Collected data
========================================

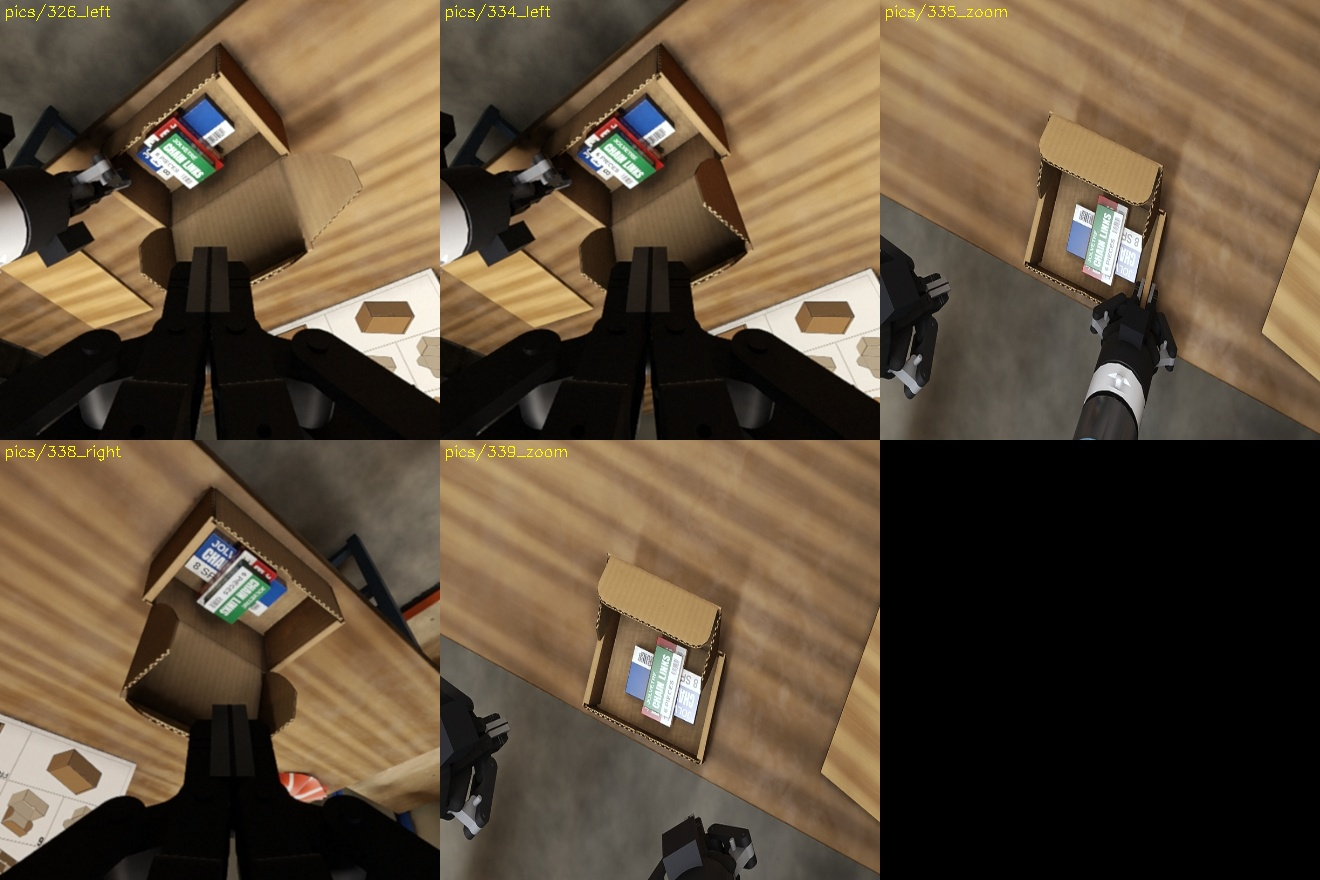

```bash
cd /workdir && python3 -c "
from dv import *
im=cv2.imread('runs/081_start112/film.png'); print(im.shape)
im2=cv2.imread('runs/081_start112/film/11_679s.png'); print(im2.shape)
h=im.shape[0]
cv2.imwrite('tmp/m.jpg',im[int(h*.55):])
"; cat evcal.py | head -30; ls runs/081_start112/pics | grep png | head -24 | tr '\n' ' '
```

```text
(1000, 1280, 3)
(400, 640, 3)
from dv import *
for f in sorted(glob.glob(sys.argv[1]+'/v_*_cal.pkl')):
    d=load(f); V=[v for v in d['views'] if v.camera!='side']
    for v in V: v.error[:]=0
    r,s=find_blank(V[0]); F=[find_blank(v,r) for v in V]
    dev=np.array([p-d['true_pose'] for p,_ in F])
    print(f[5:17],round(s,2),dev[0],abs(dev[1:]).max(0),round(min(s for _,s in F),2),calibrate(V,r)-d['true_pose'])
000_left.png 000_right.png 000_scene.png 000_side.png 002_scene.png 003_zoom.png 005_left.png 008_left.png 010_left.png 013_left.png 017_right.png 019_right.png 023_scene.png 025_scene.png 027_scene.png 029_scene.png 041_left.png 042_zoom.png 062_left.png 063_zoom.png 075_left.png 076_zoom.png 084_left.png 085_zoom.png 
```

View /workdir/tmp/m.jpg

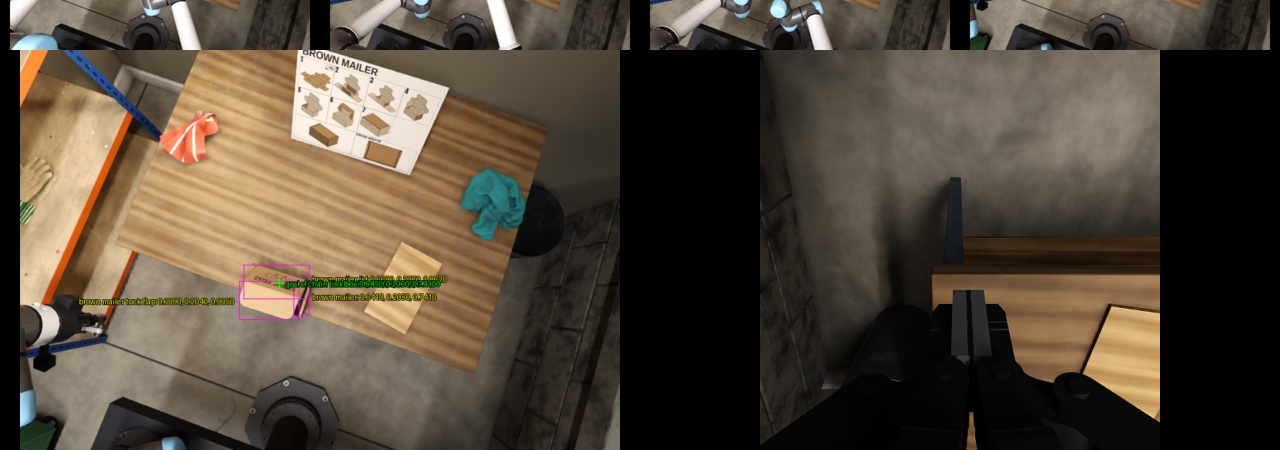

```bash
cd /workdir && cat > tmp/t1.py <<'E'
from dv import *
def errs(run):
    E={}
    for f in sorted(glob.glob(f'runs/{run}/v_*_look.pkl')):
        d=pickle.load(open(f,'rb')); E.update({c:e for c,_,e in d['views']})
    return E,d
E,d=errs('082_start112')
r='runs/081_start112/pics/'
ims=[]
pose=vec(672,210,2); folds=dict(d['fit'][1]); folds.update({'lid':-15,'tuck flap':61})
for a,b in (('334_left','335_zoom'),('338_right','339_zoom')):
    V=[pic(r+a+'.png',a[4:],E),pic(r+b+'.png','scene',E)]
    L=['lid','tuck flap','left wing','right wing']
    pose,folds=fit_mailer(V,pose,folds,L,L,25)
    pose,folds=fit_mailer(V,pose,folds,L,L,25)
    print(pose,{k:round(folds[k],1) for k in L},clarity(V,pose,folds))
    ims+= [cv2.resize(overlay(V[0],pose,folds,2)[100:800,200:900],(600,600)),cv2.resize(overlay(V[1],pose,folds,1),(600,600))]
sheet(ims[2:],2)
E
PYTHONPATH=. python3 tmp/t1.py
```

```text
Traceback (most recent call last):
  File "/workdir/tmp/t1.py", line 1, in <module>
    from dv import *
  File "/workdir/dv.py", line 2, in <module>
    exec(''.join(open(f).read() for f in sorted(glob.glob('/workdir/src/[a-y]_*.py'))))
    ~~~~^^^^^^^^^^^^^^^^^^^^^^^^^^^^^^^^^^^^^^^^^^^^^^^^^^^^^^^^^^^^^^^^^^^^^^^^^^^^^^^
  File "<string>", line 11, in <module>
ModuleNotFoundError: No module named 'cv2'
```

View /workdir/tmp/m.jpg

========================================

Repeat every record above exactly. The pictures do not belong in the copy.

```bash
cd /workdir && python3 -c "
from dv import *
im=cv2.imread('runs/081_start112/film.png'); print(im.shape)
im2=cv2.imread('runs/081_start112/film/11_679s.png'); print(im2.shape)
h=im.shape[0]
cv2.imwrite('tmp/m.jpg',im[int(h*.55):])
"; cat evcal.py | head -30; ls runs/081_start112/pics | grep png | head -24 | tr '\n' ' '
```

```text
(1000, 1280, 3)
(400, 640, 3)
from dv import *
for f in sorted(glob.glob(sys.argv[1]+'/v_*_cal.pkl')):
    d=load(f); V=[v for v in d['views'] if v.camera!='side']
    for v in V: v.error[:]=0
    r,s=find_blank(V[0]); F=[find_blank(v,r) for v in V]
    dev=np.array([p-d['true_pose'] for p,_ in F])
    print(f[5:17],round(s,2),dev[0],abs(dev[1:]).max(0),round(min(s for _,s in F),2),calibrate(V,r)-d['true_pose'])
000_left.png 000_right.png 000_scene.png 000_side.png 002_scene.png 003_zoom.png 005_left.png 008_left.png 010_left.png 013_left.png 017_right.png 019_right.png 023_scene.png 025_scene.png 027_scene.png 029_scene.png 041_left.png 042_zoom.png 062_left.png 063_zoom.png 075_left.png 076_zoom.png 084_left.png 085_zoom.png 
```

View /workdir/tmp/m.jpg


```bash
cd /workdir && cat > tmp/t1.py <<'E'
from dv import *
def errs(run):
    E={}
    for f in sorted(glob.glob(f'runs/{run}/v_*_look.pkl')):
        d=pickle.load(open(f,'rb')); E.update({c:e for c,_,e in d['views']})
    return E,d
E,d=errs('082_start112')
r='runs/081_start112/pics/'
ims=[]
pose=vec(672,210,2); folds=dict(d['fit'][1]); folds.update({'lid':-15,'tuck flap':61})
for a,b in (('334_left','335_zoom'),('338_right','339_zoom')):
    V=[pic(r+a+'.png',a[4:],E),pic(r+b+'.png','scene',E)]
    L=['lid','tuck flap','left wing','right wing']
    pose,folds=fit_mailer(V,pose,folds,L,L,25)
    pose,folds=fit_mailer(V,pose,folds,L,L,25)
    print(pose,{k:round(folds[k],1) for k in L},clarity(V,pose,folds))
    ims+= [cv2.resize(overlay(V[0],pose,folds,2)[100:800,200:900],(600,600)),cv2.resize(overlay(V[1],pose,folds,1),(600,600))]
sheet(ims[2:],2)
E
PYTHONPATH=. python3 tmp/t1.py
```

```text
Traceback (most recent call last):
  File "/workdir/tmp/t1.py", line 1, in <module>
    from dv import *
  File "/workdir/dv.py", line 2, in <module>
    exec(''.join(open(f).read() for f in sorted(glob.glob('/workdir/src/[a-y]_*.py'))))
    ~~~~^^^^^^^^^^^^^^^^^^^^^^^^^^^^^^^^^^^^^^^^^^^^^^^^^^^^^^^^^^^^^^^^^^^^^^^^^^^^^^^
  File "<string>", line 11, in <module>
ModuleNotFoundError: No module named 'cv2'
```

View /workdir/tmp/m.jpg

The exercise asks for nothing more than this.